EAFは撮影時は良いのですが、取り付けると手動操作が出来なくなるので減速装置は使えなくなります。今回、VSD90SSを初め見た時には私も、

『あれ、高価な鏡筒なのに減速装置付いてないのか』

とちょっとガッカリしたのですが、ただ、この鏡筒、撮影目的で購入される方が多いのではと思います。そういった意味でEAFに対応しつつ、眼視利用が主となる減速装置はオプション構成とし、その分他にお金をかける、というのは良い選択だと思います。

ちなみに、上の二つの写真にも写っていますが、接眼部に見られる複数の6角の調整ビス、これ何ですか?と伺ったところ、ドローチューブの受け側を調整するためのビスだそうです。調整には専用の機器が必要とのことで、ユーザー側で扱うと元に戻すのは難しいと思いますとのことでした。こういった優れた光学機器にありがちな調整パーツ、取り扱いは要注意ですね。

重さは4.3㎏。軽くて良いです。

また、写真だと良くわからないと思いますが、フードは取り外すことが出来て、逆さまにかぶせるとかなり短く収納出来ます。カバーはフードではなく、レンズそのものに取り付けます。カメラレンズで採用されているフードの仕組みと同じです。(すみません、写真撮ってきたら良かったですね)
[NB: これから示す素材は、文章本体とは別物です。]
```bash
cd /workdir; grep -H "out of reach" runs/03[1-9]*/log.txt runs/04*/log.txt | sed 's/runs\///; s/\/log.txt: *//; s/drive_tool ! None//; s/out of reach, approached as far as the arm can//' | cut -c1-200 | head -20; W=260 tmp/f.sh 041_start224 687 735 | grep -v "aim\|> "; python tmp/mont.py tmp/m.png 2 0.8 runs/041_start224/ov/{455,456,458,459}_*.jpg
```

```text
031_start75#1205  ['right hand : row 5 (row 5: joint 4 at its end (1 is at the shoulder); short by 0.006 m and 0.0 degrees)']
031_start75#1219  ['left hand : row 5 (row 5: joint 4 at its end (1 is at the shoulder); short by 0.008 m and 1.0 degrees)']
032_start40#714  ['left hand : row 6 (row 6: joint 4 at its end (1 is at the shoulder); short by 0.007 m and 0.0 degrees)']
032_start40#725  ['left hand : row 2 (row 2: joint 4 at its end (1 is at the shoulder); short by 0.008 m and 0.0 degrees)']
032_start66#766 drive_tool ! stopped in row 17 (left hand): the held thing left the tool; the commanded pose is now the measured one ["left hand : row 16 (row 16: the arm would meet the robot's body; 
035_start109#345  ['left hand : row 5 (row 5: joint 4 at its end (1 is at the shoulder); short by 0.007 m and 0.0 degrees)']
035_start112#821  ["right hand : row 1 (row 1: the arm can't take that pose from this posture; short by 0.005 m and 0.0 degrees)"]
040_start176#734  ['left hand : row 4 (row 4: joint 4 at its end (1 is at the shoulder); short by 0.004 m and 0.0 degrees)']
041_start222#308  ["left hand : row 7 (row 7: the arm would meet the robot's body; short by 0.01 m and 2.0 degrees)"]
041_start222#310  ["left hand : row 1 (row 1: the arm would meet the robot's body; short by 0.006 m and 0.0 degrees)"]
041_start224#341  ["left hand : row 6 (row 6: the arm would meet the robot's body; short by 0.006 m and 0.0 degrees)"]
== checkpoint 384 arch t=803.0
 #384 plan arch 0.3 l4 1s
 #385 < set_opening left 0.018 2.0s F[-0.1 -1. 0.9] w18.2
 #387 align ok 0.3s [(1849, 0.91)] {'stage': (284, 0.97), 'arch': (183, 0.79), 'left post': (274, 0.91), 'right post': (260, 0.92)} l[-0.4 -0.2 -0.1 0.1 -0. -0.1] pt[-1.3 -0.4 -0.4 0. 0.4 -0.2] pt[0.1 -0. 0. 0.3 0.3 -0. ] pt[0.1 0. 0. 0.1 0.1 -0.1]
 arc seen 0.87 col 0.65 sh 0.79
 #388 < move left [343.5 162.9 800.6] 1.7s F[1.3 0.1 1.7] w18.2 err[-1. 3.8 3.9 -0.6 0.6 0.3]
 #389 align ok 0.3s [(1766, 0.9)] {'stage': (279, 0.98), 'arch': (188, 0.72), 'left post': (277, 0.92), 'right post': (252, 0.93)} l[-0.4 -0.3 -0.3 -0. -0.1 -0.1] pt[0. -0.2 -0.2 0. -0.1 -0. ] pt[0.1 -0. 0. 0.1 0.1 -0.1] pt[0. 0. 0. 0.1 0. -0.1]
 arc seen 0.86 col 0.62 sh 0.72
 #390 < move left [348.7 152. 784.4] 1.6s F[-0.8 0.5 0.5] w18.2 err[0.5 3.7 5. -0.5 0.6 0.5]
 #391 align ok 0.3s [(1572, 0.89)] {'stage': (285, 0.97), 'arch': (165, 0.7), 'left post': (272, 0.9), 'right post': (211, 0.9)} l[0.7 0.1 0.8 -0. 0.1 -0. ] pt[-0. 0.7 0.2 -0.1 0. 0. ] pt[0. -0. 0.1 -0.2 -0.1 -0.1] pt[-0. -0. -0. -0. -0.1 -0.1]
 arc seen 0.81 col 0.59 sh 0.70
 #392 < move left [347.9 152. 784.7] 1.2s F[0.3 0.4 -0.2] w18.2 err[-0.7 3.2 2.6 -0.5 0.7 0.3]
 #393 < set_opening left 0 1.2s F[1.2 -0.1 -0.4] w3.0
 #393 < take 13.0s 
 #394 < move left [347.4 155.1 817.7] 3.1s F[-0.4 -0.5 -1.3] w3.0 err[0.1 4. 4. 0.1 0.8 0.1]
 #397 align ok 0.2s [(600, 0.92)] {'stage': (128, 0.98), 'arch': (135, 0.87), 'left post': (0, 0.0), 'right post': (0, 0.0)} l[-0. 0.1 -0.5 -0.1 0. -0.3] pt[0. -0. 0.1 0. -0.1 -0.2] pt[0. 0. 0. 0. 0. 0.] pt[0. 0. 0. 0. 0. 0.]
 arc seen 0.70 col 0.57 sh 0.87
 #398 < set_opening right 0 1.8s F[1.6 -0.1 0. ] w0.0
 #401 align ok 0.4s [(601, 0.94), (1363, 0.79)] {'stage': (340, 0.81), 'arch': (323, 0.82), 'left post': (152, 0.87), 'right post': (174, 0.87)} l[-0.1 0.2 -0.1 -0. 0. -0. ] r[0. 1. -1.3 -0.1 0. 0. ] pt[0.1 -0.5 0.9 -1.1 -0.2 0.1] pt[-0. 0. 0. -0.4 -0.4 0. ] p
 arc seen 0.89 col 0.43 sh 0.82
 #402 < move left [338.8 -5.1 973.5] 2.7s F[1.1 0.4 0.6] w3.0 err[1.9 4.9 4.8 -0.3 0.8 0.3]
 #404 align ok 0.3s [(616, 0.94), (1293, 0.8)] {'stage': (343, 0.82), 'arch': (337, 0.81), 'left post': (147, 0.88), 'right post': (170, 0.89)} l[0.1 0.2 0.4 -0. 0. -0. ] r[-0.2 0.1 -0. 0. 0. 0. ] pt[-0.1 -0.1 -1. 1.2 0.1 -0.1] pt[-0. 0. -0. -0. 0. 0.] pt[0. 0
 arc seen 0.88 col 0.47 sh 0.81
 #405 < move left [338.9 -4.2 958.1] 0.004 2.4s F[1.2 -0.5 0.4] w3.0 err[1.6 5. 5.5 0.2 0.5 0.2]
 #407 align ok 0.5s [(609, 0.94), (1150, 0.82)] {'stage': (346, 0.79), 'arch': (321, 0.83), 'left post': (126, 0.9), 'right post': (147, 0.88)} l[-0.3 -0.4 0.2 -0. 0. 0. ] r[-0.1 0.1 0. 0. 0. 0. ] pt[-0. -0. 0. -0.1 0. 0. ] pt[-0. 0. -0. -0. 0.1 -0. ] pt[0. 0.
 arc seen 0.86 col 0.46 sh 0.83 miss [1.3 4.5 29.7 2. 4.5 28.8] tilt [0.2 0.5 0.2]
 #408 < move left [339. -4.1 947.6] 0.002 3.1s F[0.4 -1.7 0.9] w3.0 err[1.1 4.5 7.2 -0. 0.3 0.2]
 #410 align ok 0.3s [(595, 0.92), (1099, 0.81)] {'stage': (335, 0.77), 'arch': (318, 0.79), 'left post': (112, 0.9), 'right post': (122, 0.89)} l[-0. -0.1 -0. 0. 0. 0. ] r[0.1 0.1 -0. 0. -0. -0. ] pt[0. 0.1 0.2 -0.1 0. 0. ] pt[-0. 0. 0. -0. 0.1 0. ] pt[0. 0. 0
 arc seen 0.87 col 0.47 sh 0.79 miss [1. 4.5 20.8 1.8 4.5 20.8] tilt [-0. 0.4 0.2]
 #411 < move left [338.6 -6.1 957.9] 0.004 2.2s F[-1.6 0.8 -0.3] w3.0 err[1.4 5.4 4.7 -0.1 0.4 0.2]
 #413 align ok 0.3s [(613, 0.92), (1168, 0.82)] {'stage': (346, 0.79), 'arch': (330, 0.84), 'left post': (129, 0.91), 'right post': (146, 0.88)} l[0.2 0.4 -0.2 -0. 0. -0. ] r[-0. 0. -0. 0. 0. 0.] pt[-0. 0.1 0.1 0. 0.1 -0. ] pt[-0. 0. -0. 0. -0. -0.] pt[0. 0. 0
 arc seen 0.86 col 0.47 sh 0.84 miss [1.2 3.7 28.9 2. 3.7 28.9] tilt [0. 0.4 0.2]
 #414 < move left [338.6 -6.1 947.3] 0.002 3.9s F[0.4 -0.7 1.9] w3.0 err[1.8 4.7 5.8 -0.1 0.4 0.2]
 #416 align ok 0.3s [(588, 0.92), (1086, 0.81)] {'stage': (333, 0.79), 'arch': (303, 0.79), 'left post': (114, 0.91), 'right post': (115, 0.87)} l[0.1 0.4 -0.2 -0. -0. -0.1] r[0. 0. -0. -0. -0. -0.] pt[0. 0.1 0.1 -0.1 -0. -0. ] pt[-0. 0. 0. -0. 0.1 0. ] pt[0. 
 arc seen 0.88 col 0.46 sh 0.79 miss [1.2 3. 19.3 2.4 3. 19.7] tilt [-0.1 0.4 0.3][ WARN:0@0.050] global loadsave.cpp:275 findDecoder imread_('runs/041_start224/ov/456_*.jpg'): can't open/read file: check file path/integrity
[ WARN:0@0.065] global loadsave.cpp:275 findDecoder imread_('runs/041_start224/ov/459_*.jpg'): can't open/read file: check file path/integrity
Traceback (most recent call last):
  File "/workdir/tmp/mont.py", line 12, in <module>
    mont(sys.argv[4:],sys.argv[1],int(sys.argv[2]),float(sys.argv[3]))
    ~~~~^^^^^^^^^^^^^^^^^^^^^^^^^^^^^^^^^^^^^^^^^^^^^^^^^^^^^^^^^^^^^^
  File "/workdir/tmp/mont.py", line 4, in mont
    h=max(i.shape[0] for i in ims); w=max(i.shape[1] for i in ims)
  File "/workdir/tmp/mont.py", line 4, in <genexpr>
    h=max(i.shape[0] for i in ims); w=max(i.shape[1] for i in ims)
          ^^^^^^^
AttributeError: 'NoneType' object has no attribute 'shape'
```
鏡筒バンドも良さそうです。実際の製品では抜いている部分の形が変更なる(具体的には四角抜きになる)とのことです。アリガタはついていません。私の所有するAXDもそうなのですが、デフォルトではアリ溝はついていません。これに対応するためとのことですが、ボルト留めになるので他の望遠鏡との組み換えを考えるとアリガタを別途下に取り付けた方がやはり便利かなと思いました。写真で撮るのを忘れましたが、上部には1/4ネジ穴も複数ありますので、カメラ雲台を付けることも出来ます。色んなパーツをねじ止めすることが出来そうで、凄く便利そうに思います。

気になる価格は682,000円、発売は秋以降とのことでした。

製品としては出来上がっていそうなのにどうしてですか?とお伺いしたところ、レンズの材料が非常に品薄で手に入らないそうです。

前製品は10㎝、今回、9㎝で製品化した理由もうかがってみましたが、その1つは価格だそうです。多くの方に使っていただくには、価格をある程度抑える必要がある。で、今、10㎝で作ると80万円はこえてしまう、というところから、前回のVSD100F3.8と同様の価格で作ること前提で、9㎝としたとのことです。

勿論価格面以外でも、光学性能や焦点距離などもあるのでしょうが、良い判断だと思います。

また、レデューサーは、VSD100F3.8と同じものが対応するとのことでした。0.79倍なので、391㎜、F4.3ということになりますね。カタログにも対応品として掲載されています。

光学設計は他の方が実施されたとのことでしたが、自信作で、早く市場に出て欲しいと願っているとの事。

確かに凄く良い製品だと思いました。秋までにお金貯めておかないと・・・。(笑)

すみません、長くなってしまったので他の製品に関してはまた後程。。。